Wzrost PKB zapewne będzie niższy, ale też mniejszy będzie deficyt budżetowy, co powinno cieszyć, gdyż według raportu Banku Światowego wyniesie on 2,1 proc. PKB. Czy to jednak możliwe w sytuacji, gdy mamy w Polsce cały czas utrzymującą się deflację?

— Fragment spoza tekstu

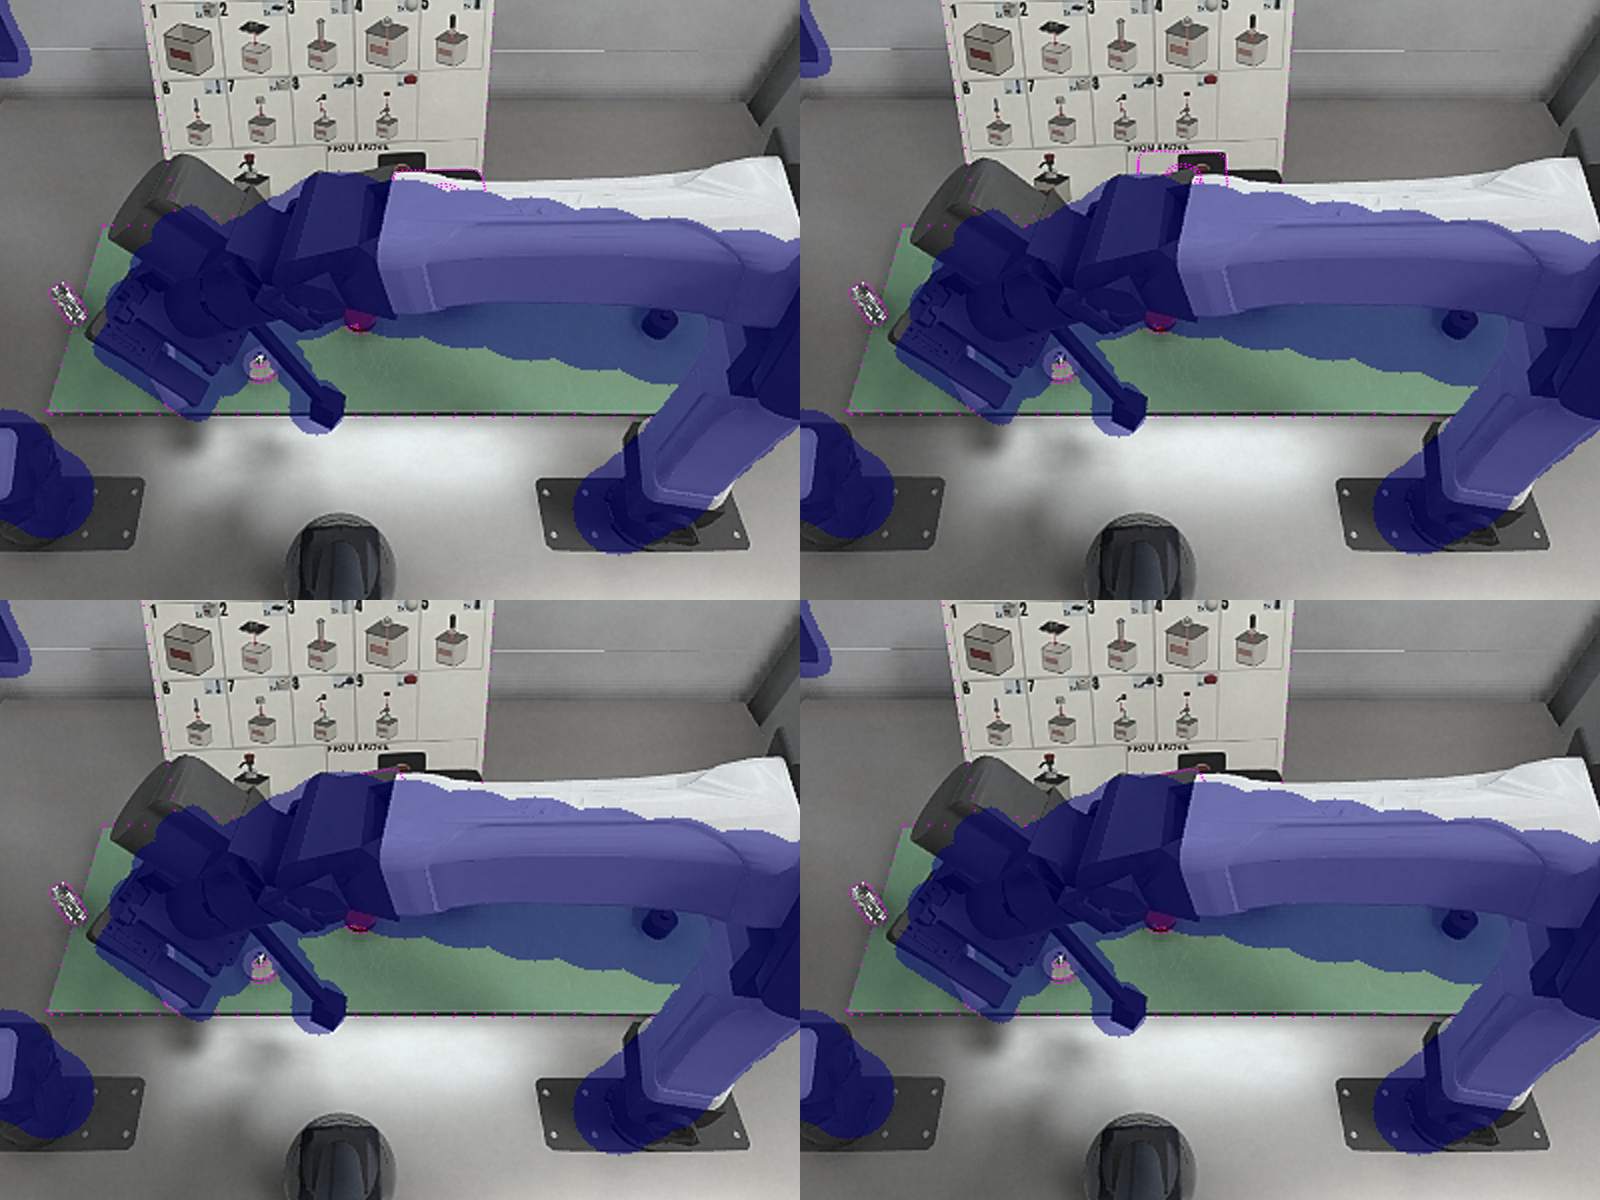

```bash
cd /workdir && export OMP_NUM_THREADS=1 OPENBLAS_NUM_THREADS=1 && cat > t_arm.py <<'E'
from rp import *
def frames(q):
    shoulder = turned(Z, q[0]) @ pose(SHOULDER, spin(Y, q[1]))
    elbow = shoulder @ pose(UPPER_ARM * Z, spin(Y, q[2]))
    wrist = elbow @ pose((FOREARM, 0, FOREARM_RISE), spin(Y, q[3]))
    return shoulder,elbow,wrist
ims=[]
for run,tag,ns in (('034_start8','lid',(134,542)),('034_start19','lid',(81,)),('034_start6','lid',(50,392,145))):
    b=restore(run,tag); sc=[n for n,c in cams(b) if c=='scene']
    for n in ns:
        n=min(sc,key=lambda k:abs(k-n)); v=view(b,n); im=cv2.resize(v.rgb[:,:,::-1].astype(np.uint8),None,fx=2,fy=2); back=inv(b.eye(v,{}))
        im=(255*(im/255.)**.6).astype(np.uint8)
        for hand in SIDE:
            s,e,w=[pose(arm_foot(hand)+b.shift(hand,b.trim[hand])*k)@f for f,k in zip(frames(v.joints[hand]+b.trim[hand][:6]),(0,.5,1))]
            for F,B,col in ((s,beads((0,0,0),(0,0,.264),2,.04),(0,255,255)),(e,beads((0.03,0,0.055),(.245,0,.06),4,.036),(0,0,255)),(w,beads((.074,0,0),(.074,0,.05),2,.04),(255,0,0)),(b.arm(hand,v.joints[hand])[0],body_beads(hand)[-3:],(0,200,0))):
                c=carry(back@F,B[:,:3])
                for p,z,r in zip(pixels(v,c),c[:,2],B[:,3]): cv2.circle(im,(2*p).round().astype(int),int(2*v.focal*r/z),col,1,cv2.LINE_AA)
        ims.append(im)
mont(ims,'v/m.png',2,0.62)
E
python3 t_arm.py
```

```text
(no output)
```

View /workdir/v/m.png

‒ Jeżeli chodzi o ten deficyt, który Polska raportuje dla potrzeb Unii Europejskiej, czyli deficyt całego sektora finansów publicznych według metodologii Unijnej, to o jednym współczynniku już wspomnieliśmy. Jest to istotny spadek inwestycji publicznych. Mniej wydajemy pieniędzy publicznych i ogólna pula wydatków publicznych jest mniejsza. Ponadto dobrze są ściągane wpływy z podatków pośrednich, a ma to związek z dobrą strukturą wzrostu gospodarczego. Bo to konsumpcja prywatna jest motorem wzrostu w tym roku. Wykonanie w podatkach bezpośrednich też jest niezłe, sytuacja na rynku pracy jest dobra. I mamy jeszcze dodatkowe wpływy  z aukcji za licencje LTE, to jest tzw. ujemny wydatek wg klasyfikacji unijnej, ale to czynnik, który wpływa na dobre wykonanie deficytu finansów publicznych w tym roku. Oczywiście ta prognoza jest obarczona pewną niepewnością, ale wierzymy, że wynik w tym roku będzie istotnie lepszy niż w poprzednim ‒ zaznacza gość Jedynki Leszek Kąsek, starszy ekonomista w warszawskim biurze Banku Światowego.